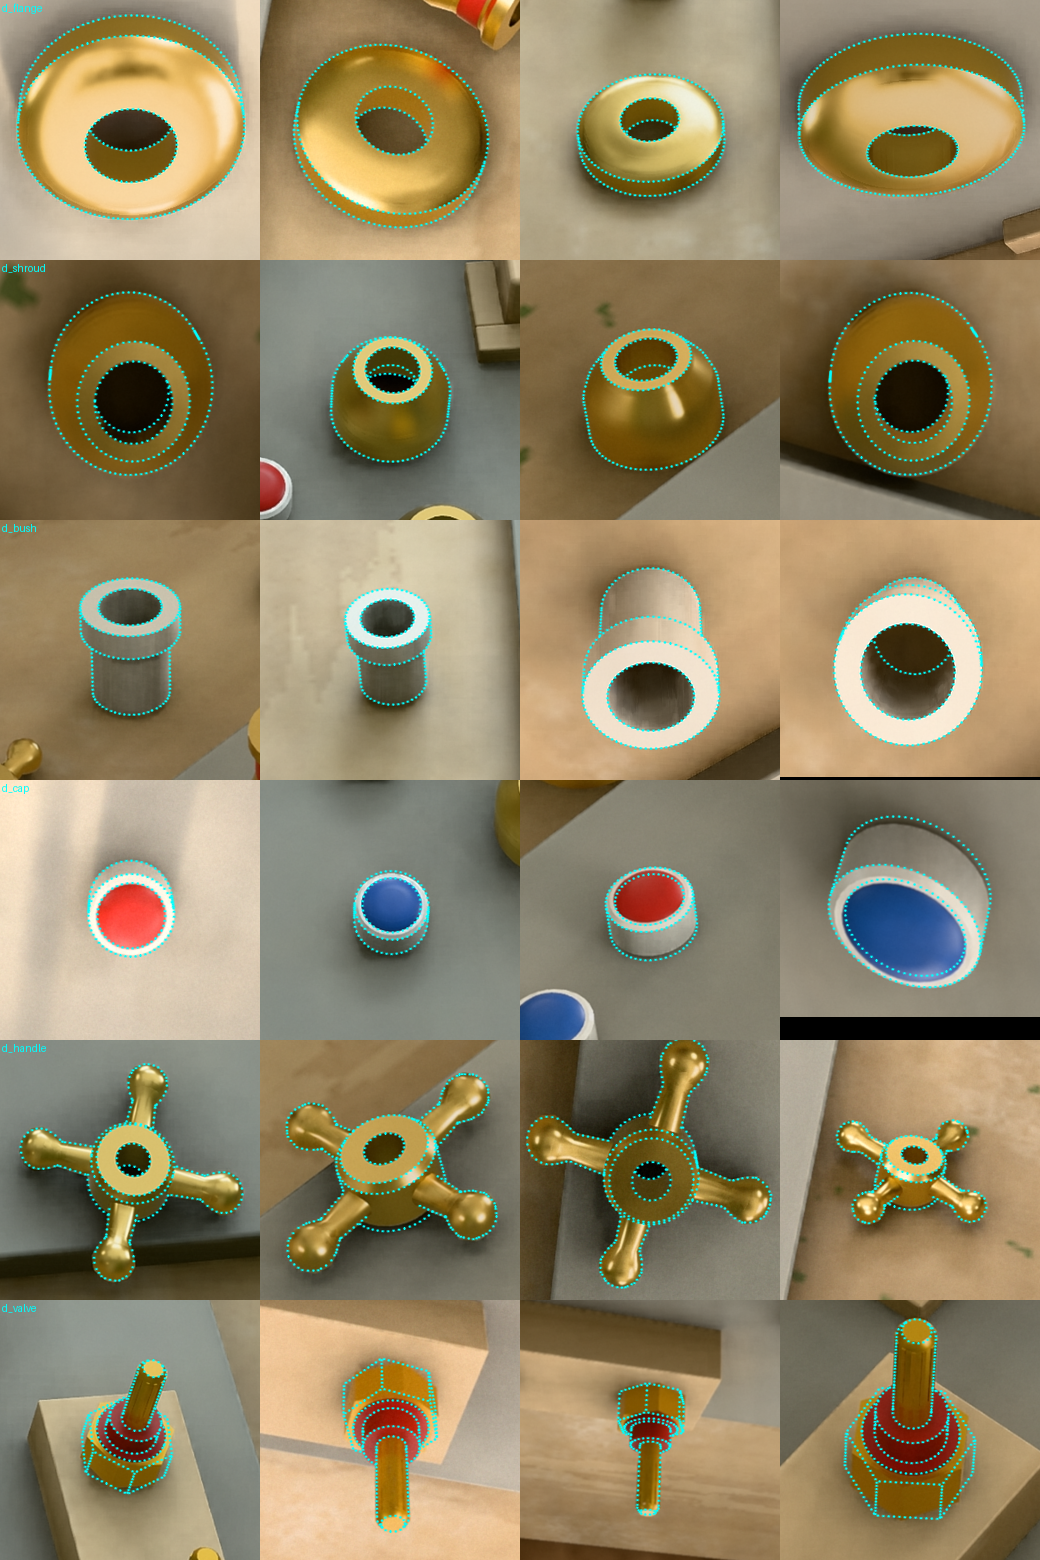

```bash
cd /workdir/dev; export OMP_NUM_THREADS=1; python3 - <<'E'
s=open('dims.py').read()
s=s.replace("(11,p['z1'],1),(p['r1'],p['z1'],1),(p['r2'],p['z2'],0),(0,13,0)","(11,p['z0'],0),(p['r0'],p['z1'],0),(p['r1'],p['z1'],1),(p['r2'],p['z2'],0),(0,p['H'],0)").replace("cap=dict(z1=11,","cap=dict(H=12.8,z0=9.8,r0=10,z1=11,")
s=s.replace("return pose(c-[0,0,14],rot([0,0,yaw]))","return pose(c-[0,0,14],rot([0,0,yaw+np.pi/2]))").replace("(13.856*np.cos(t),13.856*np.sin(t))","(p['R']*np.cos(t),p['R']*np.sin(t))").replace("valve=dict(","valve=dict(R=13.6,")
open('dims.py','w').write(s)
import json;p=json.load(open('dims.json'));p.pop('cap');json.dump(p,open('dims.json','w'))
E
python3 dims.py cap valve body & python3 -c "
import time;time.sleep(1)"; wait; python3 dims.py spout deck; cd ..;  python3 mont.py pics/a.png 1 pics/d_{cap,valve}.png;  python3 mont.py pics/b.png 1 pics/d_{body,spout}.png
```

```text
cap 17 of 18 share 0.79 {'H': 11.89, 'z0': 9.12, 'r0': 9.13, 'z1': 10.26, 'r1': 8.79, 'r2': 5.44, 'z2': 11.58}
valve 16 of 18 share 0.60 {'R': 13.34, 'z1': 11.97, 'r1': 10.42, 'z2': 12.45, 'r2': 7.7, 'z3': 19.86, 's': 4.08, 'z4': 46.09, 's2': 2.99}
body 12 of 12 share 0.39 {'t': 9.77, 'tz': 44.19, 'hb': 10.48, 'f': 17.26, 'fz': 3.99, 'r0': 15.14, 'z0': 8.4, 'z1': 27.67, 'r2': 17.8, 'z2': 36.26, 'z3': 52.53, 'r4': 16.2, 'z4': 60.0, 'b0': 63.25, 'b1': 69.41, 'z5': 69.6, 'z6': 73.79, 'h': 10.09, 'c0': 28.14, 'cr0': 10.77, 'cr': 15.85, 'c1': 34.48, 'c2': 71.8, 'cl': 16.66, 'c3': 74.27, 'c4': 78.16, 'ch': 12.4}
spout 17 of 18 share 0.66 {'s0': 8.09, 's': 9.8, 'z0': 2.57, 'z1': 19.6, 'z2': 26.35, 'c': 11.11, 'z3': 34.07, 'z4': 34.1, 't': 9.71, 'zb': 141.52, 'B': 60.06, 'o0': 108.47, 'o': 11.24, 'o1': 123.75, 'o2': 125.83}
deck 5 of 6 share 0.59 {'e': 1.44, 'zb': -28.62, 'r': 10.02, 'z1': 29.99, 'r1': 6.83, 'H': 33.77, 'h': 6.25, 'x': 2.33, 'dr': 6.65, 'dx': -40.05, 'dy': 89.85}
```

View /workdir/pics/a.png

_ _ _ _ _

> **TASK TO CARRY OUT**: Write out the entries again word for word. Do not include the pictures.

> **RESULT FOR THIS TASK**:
```bash
cd /workdir/dev; export OMP_NUM_THREADS=1; python3 - <<'E'
s=open('dims.py').read()
s=s.replace("(11,p['z1'],1),(p['r1'],p['z1'],1),(p['r2'],p['z2'],0),(0,13,0)","(11,p['z0'],0),(p['r0'],p['z1'],0),(p['r1'],p['z1'],1),(p['r2'],p['z2'],0),(0,p['H'],0)").replace("cap=dict(z1=11,","cap=dict(H=12.8,z0=9.8,r0=10,z1=11,")
s=s.replace("return pose(c-[0,0,14],rot([0,0,yaw]))","return pose(c-[0,0,14],rot([0,0,yaw+np.pi/2]))").replace("(13.856*np.cos(t),13.856*np.sin(t))","(p['R']*np.cos(t),p['R']*np.sin(t))").replace("valve=dict(","valve=dict(R=13.6,")
open('dims.py','w').write(s)
import json;p=json.load(open('dims.json'));p.pop('cap');json.dump(p,open('dims.json','w'))
E
python3 dims.py cap valve body & python3 -c "
import time;time.sleep(1)"; wait; python3 dims.py spout deck; cd ..;  python3 mont.py pics/a.png 1 pics/d_{cap,valve}.png;  python3 mont.py pics/b.png 1 pics/d_{body,spout}.png
```

```text
cap 17 of 18 share 0.79 {'H': 11.89, 'z0': 9.12, 'r0': 9.13, 'z1': 10.26, 'r1': 8.79, 'r2': 5.44, 'z2': 11.58}
valve 16 of 18 share 0.60 {'R': 13.34, 'z1': 11.97, 'r1': 10.42, 'z2': 12.45, 'r2': 7.7, 'z3': 19.86, 's': 4.08, 'z4': 46.09, 's2': 2.99}
body 12 of 12 share 0.39 {'t': 9.77, 'tz': 44.19, 'hb': 10.48, 'f': 17.26, 'fz': 3.99, 'r0': 15.14, 'z0': 8.4, 'z1': 27.67, 'r2': 17.8, 'z2': 36.26, 'z3': 52.53, 'r4': 16.2, 'z4': 60.0, 'b0': 63.25, 'b1': 69.41, 'z5': 69.6, 'z6': 73.79, 'h': 10.09, 'c0': 28.14, 'cr0': 10.77, 'cr': 15.85, 'c1': 34.48, 'c2': 71.8, 'cl': 16.66, 'c3': 74.27, 'c4': 78.16, 'ch': 12.4}
spout 17 of 18 share 0.66 {'s0': 8.09, 's': 9.8, 'z0': 2.57, 'z1': 19.6, 'z2': 26.35, 'c': 11.11, 'z3': 34.07, 'z4': 34.1, 't': 9.71, 'zb': 141.52, 'B': 60.06, 'o0': 108.47, 'o': 11.24, 'o1': 123.75, 'o2': 125.83}
deck 5 of 6 share 0.59 {'e': 1.44, 'zb': -28.62, 'r': 10.02, 'z1': 29.99, 'r1': 6.83, 'H': 33.77, 'h': 6.25, 'x': 2.33, 'dr': 6.65, 'dx': -40.05, 'dy': 89.85}
```

View /workdir/pics/a.png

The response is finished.